Friday, October 13, 2017

11th Asia Pacific Screen Awards Nominations


The nominations for the 11th Asia Pacific Screen Awards (APSA), the region’s highest accolade in film, celebrating cinematic excellence were today announced in the seven narrative feature categories by Brisbane Lord Mayor Graham Quirk, together with former APSA International Jury President Lord David Puttnam, member of the APSA 2017 Nominations Council Kiki Fung and Chair of APSA and its Academy, Michael Hawkins.

41 films from 21 countries and areas of the Asia Pacific region have received nominations in 2017, including the first nomination for a film from Bhutan. Winners will be announced at the 11th APSA ceremony on November 23, where they will be presented with a unique and exquisite handmade APSA award vessel made by Brisbane-based internationally awarded glass artist Joanna Bone.

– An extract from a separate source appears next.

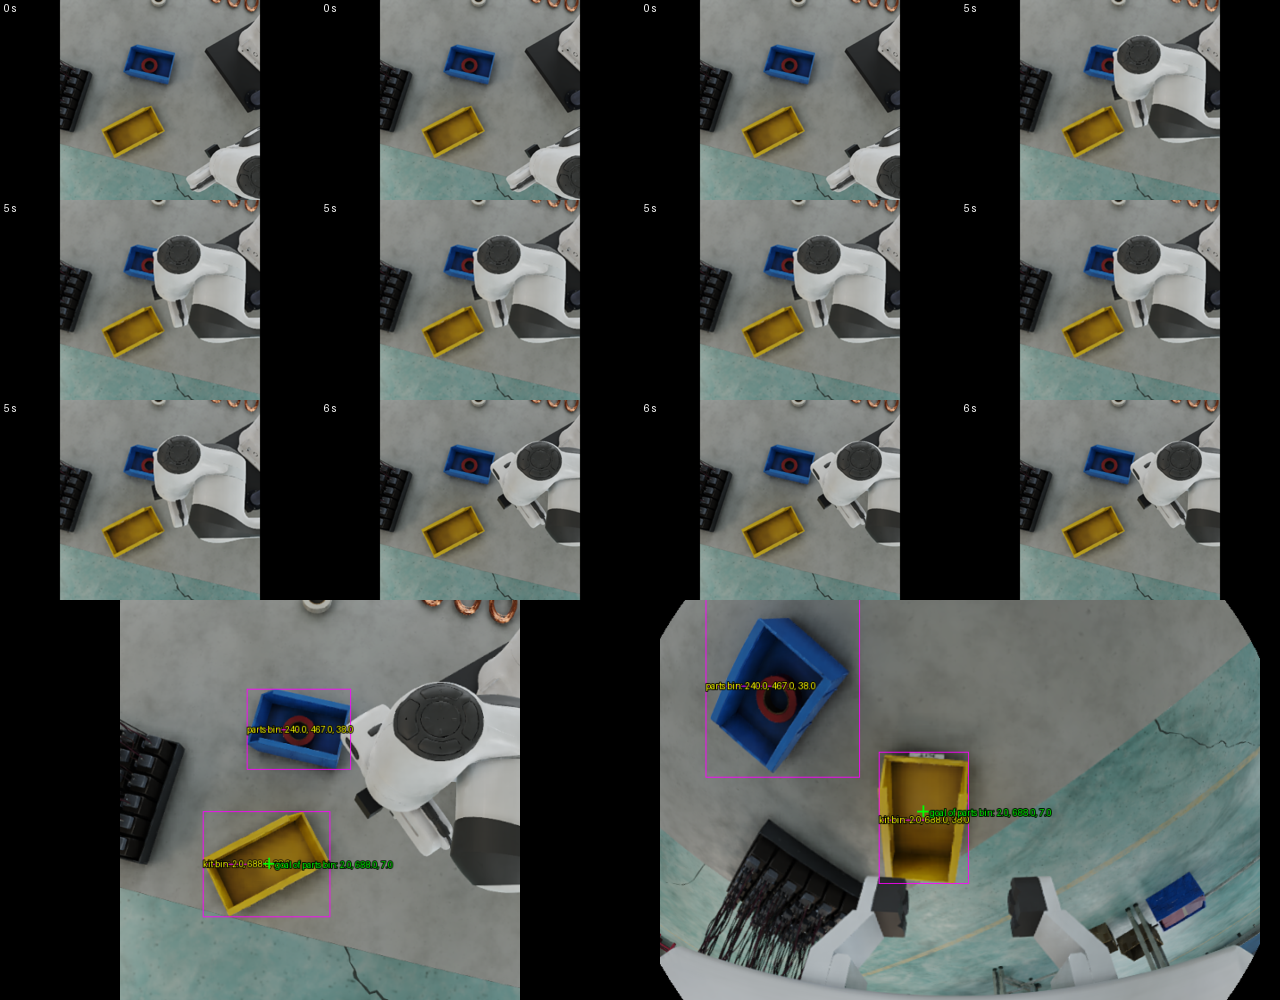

This edition has no clear nominations leader as there area three outstanding films leading the pack with three nominations each: Sweet Country by Warwick Thornton, The Third Murder by Hirokazu Kore-eda and Scary Mother by Ana Urushadze.

Perhaps what makes this edition remarkable is the Best Film category as for the first time in the short history of the event, three of these extraordinary filmmakers have had previous films win Asia Pacific Screen awards, Vivien Qu with Black Coal, Thin Ice in 2014, Samuel Maoz with Lebanon in 2010, and Warwick Thornton with Samson and Delilah, 2009; also Mohammad Rasoulof's Goodbye received three nominations in 2011.

Nevertheless, this year Best Film category has films by Vivian Qu, Samuel Maoz, Sergei Loznitsa, Mohammad Rasoulf and Warwick Thornton making category one with several of the most relevant contemporary filmmakers. Great.



Brisbane Lord Mayor Graham Quirk said “These five films tell unique stories from Australia, China, Iran, Israel and Russia, each representing the incredible diversity and high caliber of film-making from the Asia Pacific region. This is an significant opportunity for our city to host some of the world’s most respected names in film and a great chance for our local and national film industry to forge new connections with the region. The Asia Pacific Screen Awards helps to elevate Brisbane’s position as a cultural hub and is a testament to our role as a leader in the region.”

Chair of the Asia Pacific Screen Awards and its Academy Michael Hawkins said ”As APSA forges into its 11th year, it is significant to note that among the nominees there are not only a great number of newer filmmakers, but also a large number of filmmakers who are already a part of the growing Asia Pacific Screen Academy, which was created precisely to encompass and connect the large body of talented filmmakers in the Asia Pacific Region. Significantly, this year there are APSA Academy members nominated across almost all categories, and we look forward to welcoming all of the nominees both to Brisbane as well as into the growing Academy”.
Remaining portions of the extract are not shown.